As to the first argument (“disruption of maritime commerce” prong of the maritime nexus test), the court noted the Supreme Court’s Goldilocks-like caveat that an incident cannot be “defined at too low or too high a level of generality” for the maritime nexus inquiry, with a focus on potential effects of the type of incident in general, not the specific effects of the actual incident at hand, and with a particular focus on the incident’s affect on navigability of the waterway. The court went on to provide the following not-too-cold, not-too-hot general description of the tether chain failure as follows: “a component failed on an underwater structure in an offshore production installation and caused the structure to fall to the sea floor.” Based on this generic description, the court held that the incident did not have the potential to disrupt maritime commerce/navigation. Vicinay’s focus on interruption of Petrobras’s operations in the area of the FPSO was too specific a focus for the “generality” aspect of the nexus test, and moreover those operations were exploration and production activities, not traditional maritime ones. And even though the FPSO is a vessel, for purposes of the “maritime nexus” test, it essentially was not functioning as a vessel insofar as it was simply a permanently moored floating storage depot.

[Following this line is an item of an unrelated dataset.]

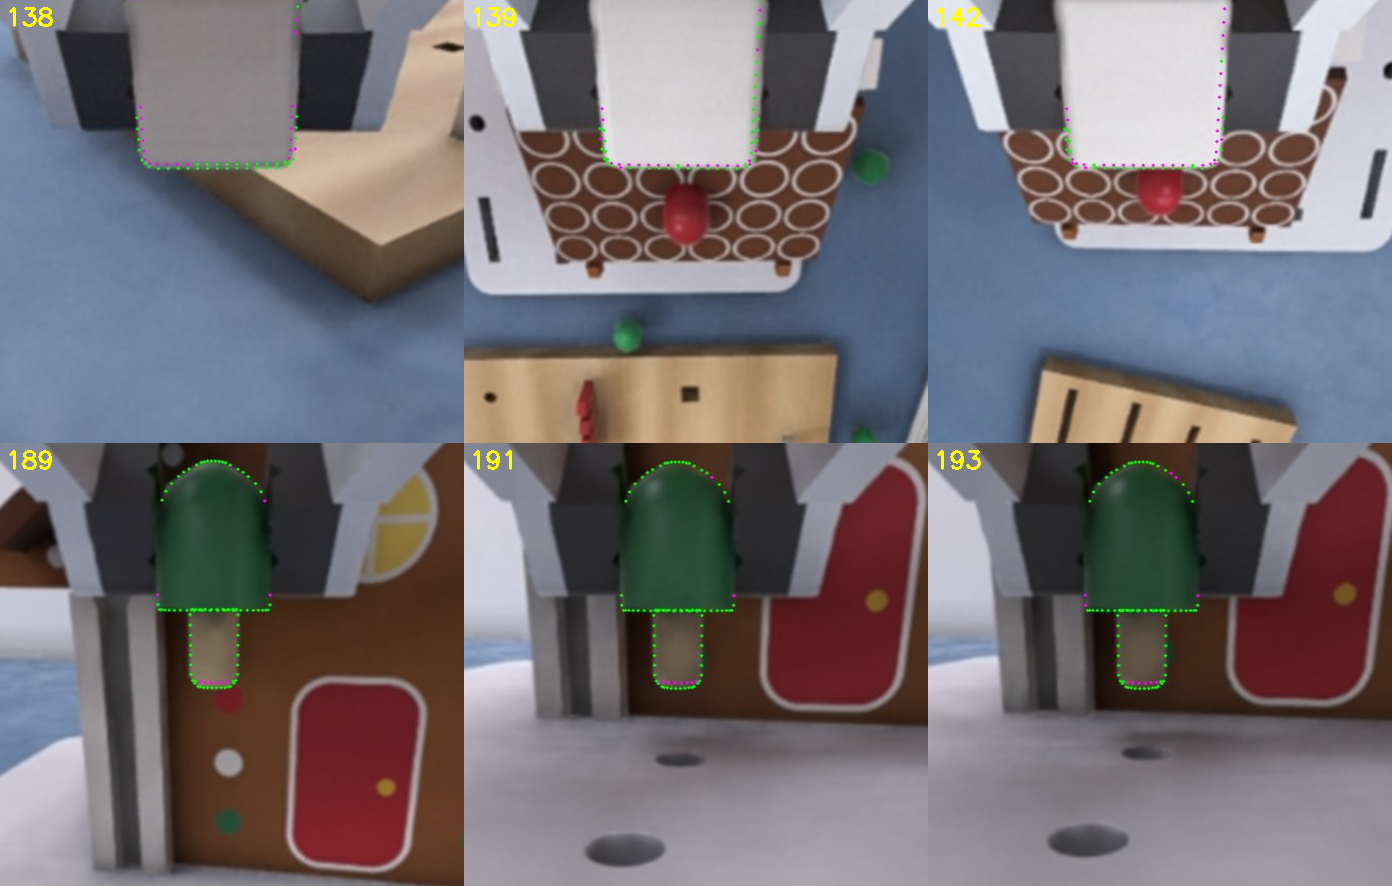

As to the second argument (“traditional maritime activity” aspect of the maritime nexus prong) the court held that the AmClyde/Petronius decision squarely defeated maritime tort jurisdiction. The FPSO and its related support systems were used for exploration and production of oil, a non-maritime activity, and the fact that the FPSO is technically a vessel did not convert the otherwise non-maritime exploration and production activities into maritime ones. Just as the use of a barge-mounted crane for building a fixed OCS platform was non-maritime in nature, the use of the chain and buoyancy can to support the FPSO in its capacity as an oil gathering station “had nothing to do with any traditional maritime activities.”
The Petronius and Petrobas decisions are actually very simple at the end of the day, but only in light of the court’s unilaterally decreed, ends-justifying-means “intermediately general” description of the incidents, which the parties obviously could not have divined at the outset of the case (and likely several hundred thousands of dollars of wasted legal expenses later). And given the critical differences, particularly in the products liability area, between state law (adopted as surrogate federal law for OCSLA jurisdiction cases) and maritime law, the jurisdictional issue is absolutely critical. Likewise, as an equally critical procedural matter, state-law-via-OCSLA allows for jury trials, whereas admiralty cases are tried to the bench.
The Petrobras decision is a stark reminder that when problems (usually with high stakes) arise in OCS projects, the parties need to focus long and hard on getting the jurisdictional question right at the beginning, or risk litigating the case to an apparent conclusion, only to be sent back to re-litigate (likely with a jury) if jurisdiction was improperly determined.